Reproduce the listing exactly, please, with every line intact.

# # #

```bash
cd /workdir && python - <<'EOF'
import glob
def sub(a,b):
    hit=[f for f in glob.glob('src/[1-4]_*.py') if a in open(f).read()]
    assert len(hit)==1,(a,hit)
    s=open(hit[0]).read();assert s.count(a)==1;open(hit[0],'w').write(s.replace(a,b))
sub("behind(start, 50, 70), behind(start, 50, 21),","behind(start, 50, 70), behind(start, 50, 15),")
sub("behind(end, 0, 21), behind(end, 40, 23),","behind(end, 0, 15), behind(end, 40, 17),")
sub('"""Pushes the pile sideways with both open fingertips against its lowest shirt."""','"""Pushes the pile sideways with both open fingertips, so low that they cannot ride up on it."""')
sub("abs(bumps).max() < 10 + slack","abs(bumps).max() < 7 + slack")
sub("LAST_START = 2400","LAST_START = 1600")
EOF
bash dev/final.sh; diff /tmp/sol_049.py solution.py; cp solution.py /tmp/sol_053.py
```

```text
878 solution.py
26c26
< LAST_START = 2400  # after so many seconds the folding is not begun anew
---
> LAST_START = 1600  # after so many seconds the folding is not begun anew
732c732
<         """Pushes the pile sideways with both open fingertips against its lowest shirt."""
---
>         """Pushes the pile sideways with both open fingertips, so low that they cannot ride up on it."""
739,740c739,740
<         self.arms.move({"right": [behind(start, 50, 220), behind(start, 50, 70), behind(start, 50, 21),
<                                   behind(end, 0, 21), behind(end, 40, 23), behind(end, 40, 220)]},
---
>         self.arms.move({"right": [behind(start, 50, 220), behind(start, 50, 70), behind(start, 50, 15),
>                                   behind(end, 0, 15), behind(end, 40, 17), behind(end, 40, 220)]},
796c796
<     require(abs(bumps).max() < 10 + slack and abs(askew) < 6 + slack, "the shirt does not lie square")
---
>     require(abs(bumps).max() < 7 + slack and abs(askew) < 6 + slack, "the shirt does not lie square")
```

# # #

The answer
```bash
cd /workdir && python - <<'EOF'
import glob
def sub(a,b):
    hit=[f for f in glob.glob('src/[1-4]_*.py') if a in open(f).read()]
    assert len(hit)==1,(a,hit)
    s=open(hit[0]).read();assert s.count(a)==1;open(hit[0],'w').write(s.replace(a,b))
sub("behind(start, 50, 70), behind(start, 50, 21),","behind(start, 50, 70), behind(start, 50, 15),")
sub("behind(end, 0, 21), behind(end, 40, 23),","behind(end, 0, 15), behind(end, 40, 17),")
sub('"""Pushes the pile sideways with both open fingertips against its lowest shirt."""','"""Pushes the pile sideways with both open fingertips, so low that they cannot ride up on it."""')
sub("abs(bumps).max() < 10 + slack","abs(bumps).max() < 7 + slack")
sub("LAST_START = 2400","LAST_START = 1600")
EOF
bash dev/final.sh; diff /tmp/sol_049.py solution.py; cp solution.py /tmp/sol_053.py
```

```text
878 solution.py
26c26
< LAST_START = 2400  # after so many seconds the folding is not begun anew
---
> LAST_START = 1600  # after so many seconds the folding is not begun anew
732c732
<         """Pushes the pile sideways with both open fingertips against its lowest shirt."""
---
>         """Pushes the pile sideways with both open fingertips, so low that they cannot ride up on it."""
739,740c739,740
<         self.arms.move({"right": [behind(start, 50, 220), behind(start, 50, 70), behind(start, 50, 21),
<                                   behind(end, 0, 21), behind(end, 40, 23), behind(end, 40, 220)]},
---
>         self.arms.move({"right": [behind(start, 50, 220), behind(start, 50, 70), behind(start, 50, 15),
>                                   behind(end, 0, 15), behind(end, 40, 17), behind(end, 40, 220)]},
796c796
<     require(abs(bumps).max() < 10 + slack and abs(askew) < 6 + slack, "the shirt does not lie square")
---
>     require(abs(bumps).max() < 7 + slack and abs(askew) < 6 + slack, "the shirt does not lie square")
```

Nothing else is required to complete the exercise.